- Weekly update
- 5 minute read
A good week for
- Emerging market equities rallied +3% in sterling terms
- Oil, which gained over +11% in US dollar terms
A bad week for
- Bonds weakened across the board
- The US dollar reversed course
US monetary policy
All eyes were on Wyoming last week, as the Jackson Hole Economic Symposium took place. The central banking conference provided an opportunity for US policy makers to send a message to markets on the path of monetary policy. Remarks from Fed Chair Jerome Powell hinted at greater uncertainty around the timing of changes to monetary policy. Powell remarked that in July he, along with most members of the Federal Open Markets Committee (FOMC), was in favour of reducing the pace of asset purchases in 2021 “if the economy evolved broadly as anticipated.” However, he noted that “the intervening month has brought more progress in the form of a strong employment report for July, but also the further spread of the Delta variant.” The positive remarks on economic progress, coupled with concern over the health situation create greater uncertainty as to the Fed’s preferred timing to begin tapering asset purchases.

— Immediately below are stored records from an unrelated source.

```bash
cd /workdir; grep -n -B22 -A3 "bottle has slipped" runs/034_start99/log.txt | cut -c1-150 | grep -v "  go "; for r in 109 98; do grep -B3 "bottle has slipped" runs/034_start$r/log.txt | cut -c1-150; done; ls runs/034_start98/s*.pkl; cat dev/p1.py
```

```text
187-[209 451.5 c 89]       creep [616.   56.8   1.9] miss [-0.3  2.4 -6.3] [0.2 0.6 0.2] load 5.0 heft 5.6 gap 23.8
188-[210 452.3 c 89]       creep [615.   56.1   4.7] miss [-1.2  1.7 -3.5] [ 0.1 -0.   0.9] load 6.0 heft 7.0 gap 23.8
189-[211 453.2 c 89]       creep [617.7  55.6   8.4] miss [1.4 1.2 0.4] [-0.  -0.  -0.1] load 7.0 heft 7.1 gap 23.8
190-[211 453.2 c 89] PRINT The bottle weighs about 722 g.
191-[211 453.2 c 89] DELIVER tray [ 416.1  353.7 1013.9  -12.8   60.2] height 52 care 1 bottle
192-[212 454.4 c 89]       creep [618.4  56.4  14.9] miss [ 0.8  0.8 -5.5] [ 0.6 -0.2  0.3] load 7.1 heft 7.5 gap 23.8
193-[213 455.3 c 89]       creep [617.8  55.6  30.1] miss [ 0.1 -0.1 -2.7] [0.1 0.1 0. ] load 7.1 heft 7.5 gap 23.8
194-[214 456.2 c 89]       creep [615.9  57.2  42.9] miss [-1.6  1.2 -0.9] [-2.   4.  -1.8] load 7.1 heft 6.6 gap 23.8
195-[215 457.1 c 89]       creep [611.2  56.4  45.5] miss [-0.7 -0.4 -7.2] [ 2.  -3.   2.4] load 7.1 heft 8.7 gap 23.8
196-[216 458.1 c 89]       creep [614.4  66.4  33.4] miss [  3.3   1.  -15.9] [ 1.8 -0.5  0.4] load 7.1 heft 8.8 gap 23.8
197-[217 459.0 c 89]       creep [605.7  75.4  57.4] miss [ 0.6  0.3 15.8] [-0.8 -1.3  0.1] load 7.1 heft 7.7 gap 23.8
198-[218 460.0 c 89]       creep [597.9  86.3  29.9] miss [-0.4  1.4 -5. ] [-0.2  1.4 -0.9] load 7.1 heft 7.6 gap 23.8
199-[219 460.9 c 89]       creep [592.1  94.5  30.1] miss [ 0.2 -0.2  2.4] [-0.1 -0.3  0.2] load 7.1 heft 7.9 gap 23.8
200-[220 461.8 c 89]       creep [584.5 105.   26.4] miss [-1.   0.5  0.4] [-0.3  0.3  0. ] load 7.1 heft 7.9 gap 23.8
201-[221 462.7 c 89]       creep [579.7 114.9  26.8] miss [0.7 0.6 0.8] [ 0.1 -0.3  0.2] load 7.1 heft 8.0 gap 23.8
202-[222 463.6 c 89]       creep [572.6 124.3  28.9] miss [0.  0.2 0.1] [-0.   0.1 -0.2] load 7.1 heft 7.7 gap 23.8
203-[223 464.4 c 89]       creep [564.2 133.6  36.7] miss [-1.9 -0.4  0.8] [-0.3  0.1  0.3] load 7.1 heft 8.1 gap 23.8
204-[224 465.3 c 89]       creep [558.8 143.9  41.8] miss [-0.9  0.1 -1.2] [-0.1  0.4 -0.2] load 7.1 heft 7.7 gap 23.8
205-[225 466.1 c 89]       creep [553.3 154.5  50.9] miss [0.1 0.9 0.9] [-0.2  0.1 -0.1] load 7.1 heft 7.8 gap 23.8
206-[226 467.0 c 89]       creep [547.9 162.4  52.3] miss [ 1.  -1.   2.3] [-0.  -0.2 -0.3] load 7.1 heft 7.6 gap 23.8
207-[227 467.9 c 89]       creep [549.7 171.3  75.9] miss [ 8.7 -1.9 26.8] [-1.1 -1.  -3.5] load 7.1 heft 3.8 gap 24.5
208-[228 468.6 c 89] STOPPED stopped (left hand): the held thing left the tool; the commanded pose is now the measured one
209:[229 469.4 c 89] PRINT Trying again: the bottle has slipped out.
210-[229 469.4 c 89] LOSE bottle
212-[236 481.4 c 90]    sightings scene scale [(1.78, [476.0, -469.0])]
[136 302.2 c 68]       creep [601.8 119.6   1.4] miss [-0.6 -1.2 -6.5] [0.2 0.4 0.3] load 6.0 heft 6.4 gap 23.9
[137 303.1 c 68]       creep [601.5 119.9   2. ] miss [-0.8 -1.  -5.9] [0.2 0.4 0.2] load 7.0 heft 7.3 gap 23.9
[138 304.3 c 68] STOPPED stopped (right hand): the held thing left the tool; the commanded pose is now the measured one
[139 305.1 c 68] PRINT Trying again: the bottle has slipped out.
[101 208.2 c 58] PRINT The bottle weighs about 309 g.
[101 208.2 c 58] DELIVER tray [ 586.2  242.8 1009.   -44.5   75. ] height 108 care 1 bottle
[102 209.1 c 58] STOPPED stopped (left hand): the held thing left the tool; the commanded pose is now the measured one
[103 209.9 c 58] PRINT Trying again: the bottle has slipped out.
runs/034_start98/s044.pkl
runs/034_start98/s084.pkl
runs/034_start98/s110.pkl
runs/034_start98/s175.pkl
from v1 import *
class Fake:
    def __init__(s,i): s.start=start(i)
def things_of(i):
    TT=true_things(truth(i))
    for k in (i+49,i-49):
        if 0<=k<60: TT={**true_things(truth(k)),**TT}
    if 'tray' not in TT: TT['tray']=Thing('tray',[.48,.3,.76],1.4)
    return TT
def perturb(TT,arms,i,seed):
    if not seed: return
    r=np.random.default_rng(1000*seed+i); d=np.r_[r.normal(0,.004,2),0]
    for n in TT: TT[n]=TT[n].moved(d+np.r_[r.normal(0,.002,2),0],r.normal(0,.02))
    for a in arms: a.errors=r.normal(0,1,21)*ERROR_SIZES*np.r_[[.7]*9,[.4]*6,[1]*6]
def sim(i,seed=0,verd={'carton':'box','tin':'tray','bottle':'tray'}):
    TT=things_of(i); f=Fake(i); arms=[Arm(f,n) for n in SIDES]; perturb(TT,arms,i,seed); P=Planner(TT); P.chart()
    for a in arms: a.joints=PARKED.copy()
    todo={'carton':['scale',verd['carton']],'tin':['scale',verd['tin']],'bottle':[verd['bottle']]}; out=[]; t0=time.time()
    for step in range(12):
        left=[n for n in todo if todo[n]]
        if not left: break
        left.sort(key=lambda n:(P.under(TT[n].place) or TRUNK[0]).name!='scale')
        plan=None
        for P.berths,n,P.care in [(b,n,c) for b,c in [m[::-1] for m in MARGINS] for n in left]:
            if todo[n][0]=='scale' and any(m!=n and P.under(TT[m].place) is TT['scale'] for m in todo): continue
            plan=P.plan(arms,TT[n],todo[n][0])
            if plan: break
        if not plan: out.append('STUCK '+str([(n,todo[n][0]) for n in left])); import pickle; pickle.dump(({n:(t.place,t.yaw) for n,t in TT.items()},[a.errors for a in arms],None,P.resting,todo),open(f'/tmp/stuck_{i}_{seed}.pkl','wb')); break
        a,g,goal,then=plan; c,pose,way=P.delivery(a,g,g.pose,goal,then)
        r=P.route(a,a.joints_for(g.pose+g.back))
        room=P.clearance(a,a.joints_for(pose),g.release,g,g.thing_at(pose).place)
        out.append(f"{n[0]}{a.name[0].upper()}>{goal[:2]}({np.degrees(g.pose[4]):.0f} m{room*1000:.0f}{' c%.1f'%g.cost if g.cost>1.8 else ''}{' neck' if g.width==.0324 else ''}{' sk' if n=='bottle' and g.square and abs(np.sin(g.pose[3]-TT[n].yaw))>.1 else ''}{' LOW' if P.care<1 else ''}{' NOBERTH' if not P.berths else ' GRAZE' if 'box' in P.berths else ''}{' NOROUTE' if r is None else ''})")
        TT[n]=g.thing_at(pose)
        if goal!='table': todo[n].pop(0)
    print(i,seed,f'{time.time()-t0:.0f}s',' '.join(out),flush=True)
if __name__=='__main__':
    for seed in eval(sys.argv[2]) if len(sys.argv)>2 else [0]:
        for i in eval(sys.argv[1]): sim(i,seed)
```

The UK’s shortage of lorry drivers is becoming more acute, impacting a number of businesses. The Road Haulage Association estimates there is now a shortage of more than 100,000 drivers in the UK, out of a pre-pandemic total of about 600,000. The sector has long struggled to attract workers, but a combination of factors have made the problem more acute in the last year. Many EU drivers, who were a significant share of the workforce, have left UK employment due to Brexit and the pandemic, with tax changes also making the UK less attractive than other EU countries. Social restrictions have also slowed the pace of driving tests, and thus delayed new joiners to the industry. The UK government has already relaxed rules on drivers’ hours, in order to ease the supply shortage, but this is due to expire in October. The near-term effect is higher costs for businesses, many of whom are offering higher wages for drivers.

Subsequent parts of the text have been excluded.